3

Жертва искусства. Театральная новелла

Рабочий сцены — человек скромный. Главное, чтобы в четвёртом акте люстра не рухнула и не пришибла очередную трагическую музу. Хотя, бывает, смотришь на некоторых — и думаешь: «А если бы и пришибла — искусство бы только выиграло».

Театр у нас старенький, но живой. Вечно что-то гремит, сыплется, шуршит. Атмосфера — как в коммуналке времён НЭПа: все друг друга знают, все друг другу мешают, и каждый уверен, что он здесь самый важный.

Особенно Наталья Семёновна. Актриса. Типаж — декоративная ваза времён расцвета фарфоровой промышленности: всё лоском покрыто, всё напоказ.

Я поначалу засматривался. Не то чтобы всерьёз, но взгляд мой к ней лип, как клей ПВХ к свежей декорации. Она это быстро поняла и начала игры свои играть.
То рукой случайно в гардеробе заденет, то пирожное в буфете предложит — от которого у меня изжога три дня была. И всё с улыбкой, как у чеширского кота, и с пронзительным голоском.

А потом случилась импровизация одна.
Перед спектаклем, при всех — и актёрах, и осветителях — она исполнила нечто вроде танца. В костюме русской красавицы. Да ещё попросила кого-то это заснять на телефон. На память о своей пластичности, наверное.

Движения — как техногенная катастрофа с элементами эротики: всё пышет, искрит, разлетается. Думаю, после такого зрелища всем медицинская помощь понадобилась.

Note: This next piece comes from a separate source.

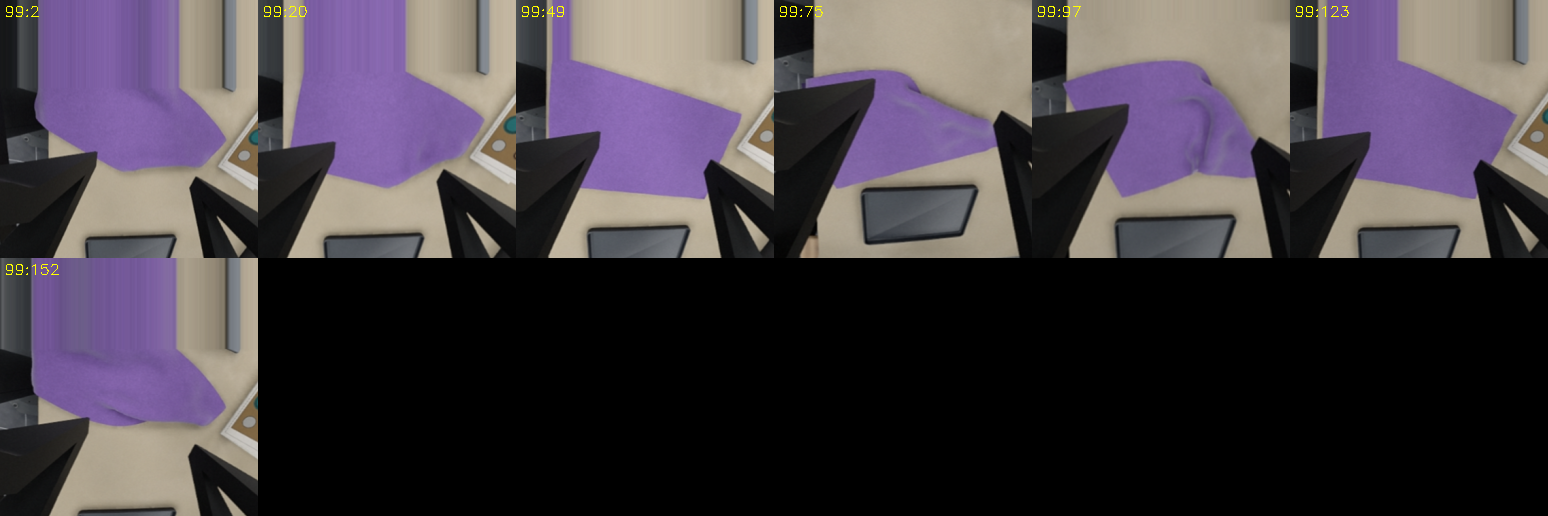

Даже у завпоста Петровича, пережившего десяток премьер и пятерых главрежей, подскочило давление.

После этого у меня всё и прошло.
Чувства — исчезли. Ослепление — спало. Осталась только лёгкая дрожь и потребность в тишине.

Через пару дней встретились у остановки.

— Нарисуешь мой портрет? — говорит. — Есть холст, есть вдохновение.

А что, думаю, интригующее предложение. Я хоть и не Репин, но кисточку держал уверенно — декорации подкрашивал, когда художник уходил в запой.

Пришли к ней. «Холст» оказался диваном с пятнами — как будто на нём репетировали пьесу, в которой никто не дожил до третьего акта.
А «вдохновение» — бутылка розового пойла, от которого утром болит не столько голова, сколько совесть.

Посмотрел я на эту картину маслом — и ушёл, сославшись на срочные дела и необходимость починить штанкет.

Теперь Наталья Семёновна играет роковых женщин. И, говорят, убедительно. А я хожу только на спектакли, где её нет. Потому что у меня — аллергия развилась на таких актрис и на такое искусство.